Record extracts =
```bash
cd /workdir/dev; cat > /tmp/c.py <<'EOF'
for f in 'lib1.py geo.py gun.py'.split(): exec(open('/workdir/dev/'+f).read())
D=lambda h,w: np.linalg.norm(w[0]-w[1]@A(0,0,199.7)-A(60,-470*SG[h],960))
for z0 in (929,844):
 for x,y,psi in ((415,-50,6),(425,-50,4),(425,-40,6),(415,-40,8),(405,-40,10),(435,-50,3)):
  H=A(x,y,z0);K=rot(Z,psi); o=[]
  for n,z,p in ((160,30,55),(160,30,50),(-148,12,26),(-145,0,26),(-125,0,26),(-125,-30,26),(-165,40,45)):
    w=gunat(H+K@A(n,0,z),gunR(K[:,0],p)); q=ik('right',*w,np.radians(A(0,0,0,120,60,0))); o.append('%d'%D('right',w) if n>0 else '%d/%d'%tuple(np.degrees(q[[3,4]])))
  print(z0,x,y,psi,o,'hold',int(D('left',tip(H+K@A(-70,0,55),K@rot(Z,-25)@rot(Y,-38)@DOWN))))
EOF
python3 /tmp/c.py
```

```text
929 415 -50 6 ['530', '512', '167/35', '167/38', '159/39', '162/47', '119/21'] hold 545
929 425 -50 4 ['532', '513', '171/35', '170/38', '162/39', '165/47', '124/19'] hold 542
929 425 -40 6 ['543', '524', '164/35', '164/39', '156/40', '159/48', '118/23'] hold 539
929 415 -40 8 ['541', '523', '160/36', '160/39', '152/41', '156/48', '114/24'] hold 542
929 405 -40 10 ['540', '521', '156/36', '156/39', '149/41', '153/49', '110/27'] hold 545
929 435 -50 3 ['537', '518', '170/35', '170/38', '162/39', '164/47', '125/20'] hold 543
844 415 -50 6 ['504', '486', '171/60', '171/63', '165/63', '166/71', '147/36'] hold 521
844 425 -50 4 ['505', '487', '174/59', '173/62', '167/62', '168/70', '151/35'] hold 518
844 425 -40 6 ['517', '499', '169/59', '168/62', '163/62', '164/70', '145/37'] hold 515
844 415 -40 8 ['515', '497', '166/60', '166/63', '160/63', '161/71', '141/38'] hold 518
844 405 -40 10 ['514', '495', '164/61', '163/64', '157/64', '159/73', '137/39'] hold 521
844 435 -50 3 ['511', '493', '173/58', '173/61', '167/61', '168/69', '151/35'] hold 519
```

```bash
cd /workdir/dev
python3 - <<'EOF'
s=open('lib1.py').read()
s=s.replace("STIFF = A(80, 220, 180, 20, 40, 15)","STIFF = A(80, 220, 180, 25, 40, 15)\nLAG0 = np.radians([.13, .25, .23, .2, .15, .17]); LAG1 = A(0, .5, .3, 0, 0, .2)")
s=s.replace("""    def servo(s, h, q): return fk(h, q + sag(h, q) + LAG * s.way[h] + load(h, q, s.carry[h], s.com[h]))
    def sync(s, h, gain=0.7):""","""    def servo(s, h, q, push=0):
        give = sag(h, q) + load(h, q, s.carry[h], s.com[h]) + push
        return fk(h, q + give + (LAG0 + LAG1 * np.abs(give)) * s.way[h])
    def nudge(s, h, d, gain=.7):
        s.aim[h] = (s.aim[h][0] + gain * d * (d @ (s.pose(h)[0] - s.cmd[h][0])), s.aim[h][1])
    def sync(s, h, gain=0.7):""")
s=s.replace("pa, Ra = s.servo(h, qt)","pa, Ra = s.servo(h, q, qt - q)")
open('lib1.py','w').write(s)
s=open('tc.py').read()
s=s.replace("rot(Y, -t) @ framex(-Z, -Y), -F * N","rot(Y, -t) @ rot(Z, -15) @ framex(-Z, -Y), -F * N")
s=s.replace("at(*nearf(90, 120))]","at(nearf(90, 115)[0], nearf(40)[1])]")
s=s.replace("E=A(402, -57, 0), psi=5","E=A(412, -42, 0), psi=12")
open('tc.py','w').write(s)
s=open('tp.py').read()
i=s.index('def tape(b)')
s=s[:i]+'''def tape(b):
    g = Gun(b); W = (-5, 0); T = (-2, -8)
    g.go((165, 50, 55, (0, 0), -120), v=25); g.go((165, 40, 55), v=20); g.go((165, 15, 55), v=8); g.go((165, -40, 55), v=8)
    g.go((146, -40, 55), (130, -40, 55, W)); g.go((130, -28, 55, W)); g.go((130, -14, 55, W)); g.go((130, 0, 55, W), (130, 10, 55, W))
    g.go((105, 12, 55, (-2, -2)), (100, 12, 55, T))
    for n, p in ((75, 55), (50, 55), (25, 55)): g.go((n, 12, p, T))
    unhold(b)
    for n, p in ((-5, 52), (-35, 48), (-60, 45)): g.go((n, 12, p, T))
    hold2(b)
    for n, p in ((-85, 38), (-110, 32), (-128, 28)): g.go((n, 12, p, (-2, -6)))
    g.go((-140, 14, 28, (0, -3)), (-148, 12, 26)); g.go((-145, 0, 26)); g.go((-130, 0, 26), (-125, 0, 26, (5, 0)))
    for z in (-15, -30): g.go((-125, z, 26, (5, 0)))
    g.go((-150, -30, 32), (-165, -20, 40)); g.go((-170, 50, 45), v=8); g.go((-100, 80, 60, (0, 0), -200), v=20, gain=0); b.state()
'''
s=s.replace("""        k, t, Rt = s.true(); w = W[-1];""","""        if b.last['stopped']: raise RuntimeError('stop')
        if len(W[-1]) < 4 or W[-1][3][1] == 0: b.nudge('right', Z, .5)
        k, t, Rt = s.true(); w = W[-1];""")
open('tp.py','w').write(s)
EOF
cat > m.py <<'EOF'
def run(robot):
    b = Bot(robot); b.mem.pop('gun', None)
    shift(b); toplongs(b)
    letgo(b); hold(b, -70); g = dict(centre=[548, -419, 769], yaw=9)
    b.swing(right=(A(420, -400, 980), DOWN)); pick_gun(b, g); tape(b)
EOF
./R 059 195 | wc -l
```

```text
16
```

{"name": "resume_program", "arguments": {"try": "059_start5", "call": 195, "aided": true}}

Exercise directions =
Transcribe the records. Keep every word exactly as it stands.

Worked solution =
```bash
cd /workdir/dev; cat > /tmp/c.py <<'EOF'
for f in 'lib1.py geo.py gun.py'.split(): exec(open('/workdir/dev/'+f).read())
D=lambda h,w: np.linalg.norm(w[0]-w[1]@A(0,0,199.7)-A(60,-470*SG[h],960))
for z0 in (929,844):
 for x,y,psi in ((415,-50,6),(425,-50,4),(425,-40,6),(415,-40,8),(405,-40,10),(435,-50,3)):
  H=A(x,y,z0);K=rot(Z,psi); o=[]
  for n,z,p in ((160,30,55),(160,30,50),(-148,12,26),(-145,0,26),(-125,0,26),(-125,-30,26),(-165,40,45)):
    w=gunat(H+K@A(n,0,z),gunR(K[:,0],p)); q=ik('right',*w,np.radians(A(0,0,0,120,60,0))); o.append('%d'%D('right',w) if n>0 else '%d/%d'%tuple(np.degrees(q[[3,4]])))
  print(z0,x,y,psi,o,'hold',int(D('left',tip(H+K@A(-70,0,55),K@rot(Z,-25)@rot(Y,-38)@DOWN))))
EOF
python3 /tmp/c.py
```

```text
929 415 -50 6 ['530', '512', '167/35', '167/38', '159/39', '162/47', '119/21'] hold 545
929 425 -50 4 ['532', '513', '171/35', '170/38', '162/39', '165/47', '124/19'] hold 542
929 425 -40 6 ['543', '524', '164/35', '164/39', '156/40', '159/48', '118/23'] hold 539
929 415 -40 8 ['541', '523', '160/36', '160/39', '152/41', '156/48', '114/24'] hold 542
929 405 -40 10 ['540', '521', '156/36', '156/39', '149/41', '153/49', '110/27'] hold 545
929 435 -50 3 ['537', '518', '170/35', '170/38', '162/39', '164/47', '125/20'] hold 543
844 415 -50 6 ['504', '486', '171/60', '171/63', '165/63', '166/71', '147/36'] hold 521
844 425 -50 4 ['505', '487', '174/59', '173/62', '167/62', '168/70', '151/35'] hold 518
844 425 -40 6 ['517', '499', '169/59', '168/62', '163/62', '164/70', '145/37'] hold 515
844 415 -40 8 ['515', '497', '166/60', '166/63', '160/63', '161/71', '141/38'] hold 518
844 405 -40 10 ['514', '495', '164/61', '163/64', '157/64', '159/73', '137/39'] hold 521
844 435 -50 3 ['511', '493', '173/58', '173/61', '167/61', '168/69', '151/35'] hold 519
```

```bash
cd /workdir/dev
python3 - <<'EOF'
s=open('lib1.py').read()
s=s.replace("STIFF = A(80, 220, 180, 20, 40, 15)","STIFF = A(80, 220, 180, 25, 40, 15)\nLAG0 = np.radians([.13, .25, .23, .2, .15, .17]); LAG1 = A(0, .5, .3, 0, 0, .2)")
s=s.replace("""    def servo(s, h, q): return fk(h, q + sag(h, q) + LAG * s.way[h] + load(h, q, s.carry[h], s.com[h]))
    def sync(s, h, gain=0.7):""","""    def servo(s, h, q, push=0):
        give = sag(h, q) + load(h, q, s.carry[h], s.com[h]) + push
        return fk(h, q + give + (LAG0 + LAG1 * np.abs(give)) * s.way[h])
    def nudge(s, h, d, gain=.7):
        s.aim[h] = (s.aim[h][0] + gain * d * (d @ (s.pose(h)[0] - s.cmd[h][0])), s.aim[h][1])
    def sync(s, h, gain=0.7):""")
s=s.replace("pa, Ra = s.servo(h, qt)","pa, Ra = s.servo(h, q, qt - q)")
open('lib1.py','w').write(s)
s=open('tc.py').read()
s=s.replace("rot(Y, -t) @ framex(-Z, -Y), -F * N","rot(Y, -t) @ rot(Z, -15) @ framex(-Z, -Y), -F * N")
s=s.replace("at(*nearf(90, 120))]","at(nearf(90, 115)[0], nearf(40)[1])]")
s=s.replace("E=A(402, -57, 0), psi=5","E=A(412, -42, 0), psi=12")
open('tc.py','w').write(s)
s=open('tp.py').read()
i=s.index('def tape(b)')
s=s[:i]+'''def tape(b):
    g = Gun(b); W = (-5, 0); T = (-2, -8)
    g.go((165, 50, 55, (0, 0), -120), v=25); g.go((165, 40, 55), v=20); g.go((165, 15, 55), v=8); g.go((165, -40, 55), v=8)
    g.go((146, -40, 55), (130, -40, 55, W)); g.go((130, -28, 55, W)); g.go((130, -14, 55, W)); g.go((130, 0, 55, W), (130, 10, 55, W))
    g.go((105, 12, 55, (-2, -2)), (100, 12, 55, T))
    for n, p in ((75, 55), (50, 55), (25, 55)): g.go((n, 12, p, T))
    unhold(b)
    for n, p in ((-5, 52), (-35, 48), (-60, 45)): g.go((n, 12, p, T))
    hold2(b)
    for n, p in ((-85, 38), (-110, 32), (-128, 28)): g.go((n, 12, p, (-2, -6)))
    g.go((-140, 14, 28, (0, -3)), (-148, 12, 26)); g.go((-145, 0, 26)); g.go((-130, 0, 26), (-125, 0, 26, (5, 0)))
    for z in (-15, -30): g.go((-125, z, 26, (5, 0)))
    g.go((-150, -30, 32), (-165, -20, 40)); g.go((-170, 50, 45), v=8); g.go((-100, 80, 60, (0, 0), -200), v=20, gain=0); b.state()
'''
s=s.replace("""        k, t, Rt = s.true(); w = W[-1];""","""        if b.last['stopped']: raise RuntimeError('stop')
        if len(W[-1]) < 4 or W[-1][3][1] == 0: b.nudge('right', Z, .5)
        k, t, Rt = s.true(); w = W[-1];""")
open('tp.py','w').write(s)
EOF
cat > m.py <<'EOF'
def run(robot):
    b = Bot(robot); b.mem.pop('gun', None)
    shift(b); toplongs(b)
    letgo(b); hold(b, -70); g = dict(centre=[548, -419, 769], yaw=9)
    b.swing(right=(A(420, -400, 980), DOWN)); pick_gun(b, g); tape(b)
EOF
./R 059 195 | wc -l
```

```text
16
```

{"name": "resume_program", "arguments": {"try": "059_start5", "call": 195, "aided": true}}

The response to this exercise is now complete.